Cash inflow is the lifeline of your start-up business and it comes from various sources such as receipt of a loan, interest on savings, payments from customers, monetary infusion from an investor, and investments.
Cash inflow is the lifeline of your start-up business and it comes from various sources such as receipt of a loan, interest on savings, payments from customers, monetary infusion from an investor, and investments. Cash is essential for running your business as you get payment option for various expenses such as stocking raw materials, salary of employees, office rent and other operating expenditure. In fact, positive cash flow is good as it indicates that your business is running smoothly. Also, when it occurs in large amount, cash flow is better as it will permit you to do other investments such as hire new employees or open branch on other location and helps in growing your business further.
Understanding Your Cash Flow
Typically, cash transfer in and out of your start-up business can be put in order into following three categories:
· Operating cash flow: Cash associated with everyday operations of your start-up business like gathering from clients and paying expenses
· Investing cash flow: Cash associated with the sale or purchase property, plant, equipment
· Financing cash flow: Cash transfer in and out to investors such as loans, line of credit as well as equity
All these categories and cash usage can be coupled to provide a detailed picture of how cash flow varies time to time. This variation can give you clear picture of how much amount of cash your business actually has. This information will not only help you in understanding the current and past cash flow but also in projecting your future needs.
Projecting Your Cash Flow
Typically, the cash flow projections are driven by your operating cash flow. Ideally, operating cash flow is being projected either weekly or monthly for determining whether you need support from funding activities. As investing activities are designed on this basis for several businesses. Until and unless you are not in a progressive growth phase that needs purchase of assets, you will not have enough cash for further investments. As this tends to be larger transactions, they have considerable impact on cash flow of your business.
Usually, it has been observed that financing activities refer as plug in the model of your business cash-flow. Any insufficiency in investing or operating cash flow can be covered with money from various financing activities. As it takes time in finding potential lenders or investors in getting cash, it’s better to know in advance how much and from where your business will get funding for balancing its cash flow.
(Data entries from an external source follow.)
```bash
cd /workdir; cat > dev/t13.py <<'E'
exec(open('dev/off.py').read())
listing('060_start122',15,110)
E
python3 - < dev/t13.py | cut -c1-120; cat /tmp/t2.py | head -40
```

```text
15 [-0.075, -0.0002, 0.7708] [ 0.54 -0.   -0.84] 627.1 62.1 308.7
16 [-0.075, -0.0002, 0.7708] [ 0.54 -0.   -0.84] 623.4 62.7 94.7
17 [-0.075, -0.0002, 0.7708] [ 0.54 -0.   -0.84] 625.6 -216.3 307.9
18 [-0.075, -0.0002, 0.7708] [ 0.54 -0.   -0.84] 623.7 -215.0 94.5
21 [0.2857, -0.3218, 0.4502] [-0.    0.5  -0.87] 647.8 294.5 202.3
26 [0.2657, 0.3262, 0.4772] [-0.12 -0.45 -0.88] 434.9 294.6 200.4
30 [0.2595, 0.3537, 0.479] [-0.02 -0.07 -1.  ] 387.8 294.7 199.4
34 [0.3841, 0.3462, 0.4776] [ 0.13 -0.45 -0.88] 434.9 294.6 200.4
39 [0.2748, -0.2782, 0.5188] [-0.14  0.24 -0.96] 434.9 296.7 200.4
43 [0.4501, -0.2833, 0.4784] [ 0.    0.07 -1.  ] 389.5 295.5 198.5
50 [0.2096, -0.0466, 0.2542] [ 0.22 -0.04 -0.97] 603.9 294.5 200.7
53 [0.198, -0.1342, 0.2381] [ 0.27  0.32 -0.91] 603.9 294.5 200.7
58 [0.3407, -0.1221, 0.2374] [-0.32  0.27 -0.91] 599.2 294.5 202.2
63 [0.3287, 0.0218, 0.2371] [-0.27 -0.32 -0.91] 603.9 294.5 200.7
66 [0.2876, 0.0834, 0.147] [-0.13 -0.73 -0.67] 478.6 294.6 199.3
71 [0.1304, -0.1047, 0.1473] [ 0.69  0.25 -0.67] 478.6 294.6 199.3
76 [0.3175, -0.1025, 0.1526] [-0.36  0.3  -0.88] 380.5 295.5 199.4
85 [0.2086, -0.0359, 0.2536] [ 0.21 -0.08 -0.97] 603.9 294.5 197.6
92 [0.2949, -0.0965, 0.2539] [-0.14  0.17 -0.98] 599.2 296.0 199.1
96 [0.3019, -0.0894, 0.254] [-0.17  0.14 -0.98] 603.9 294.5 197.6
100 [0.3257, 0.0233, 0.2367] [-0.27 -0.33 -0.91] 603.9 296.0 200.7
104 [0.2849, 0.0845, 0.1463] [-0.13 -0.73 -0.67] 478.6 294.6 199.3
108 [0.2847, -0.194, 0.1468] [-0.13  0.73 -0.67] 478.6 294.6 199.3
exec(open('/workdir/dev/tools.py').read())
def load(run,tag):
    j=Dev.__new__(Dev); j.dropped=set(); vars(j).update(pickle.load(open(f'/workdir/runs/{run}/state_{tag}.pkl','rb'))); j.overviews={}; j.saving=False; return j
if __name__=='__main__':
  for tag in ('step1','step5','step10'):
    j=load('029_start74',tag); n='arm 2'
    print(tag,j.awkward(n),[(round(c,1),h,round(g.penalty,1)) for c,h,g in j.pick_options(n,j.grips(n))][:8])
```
Cash flow depends totally on time. Specifically, when a transaction takes place, you don't feel its impact immediately. While projecting the cash flow of your business, do consider the following things:
Vendors want that the customers pay early but customers mostly pay late. Usually, it does not happen the other way around. It can be essential to create assumptions considering negative cash flow for ensuring that you have enough credit for covering that cash shortage.
Include a Minimum Cash Balance
While projecting cash flow of business, always remember that one will never complete month with negative cash flow. If the cash flow you are operating with is negative, then you can consider compensating all the way through asset sale or by borrowing cash.
Moreover, management of cash flow is critical for your business and considering your business expenses allow you to plan for future expenditure and know the projected profit from that business which in turn will help in managing your cash flow.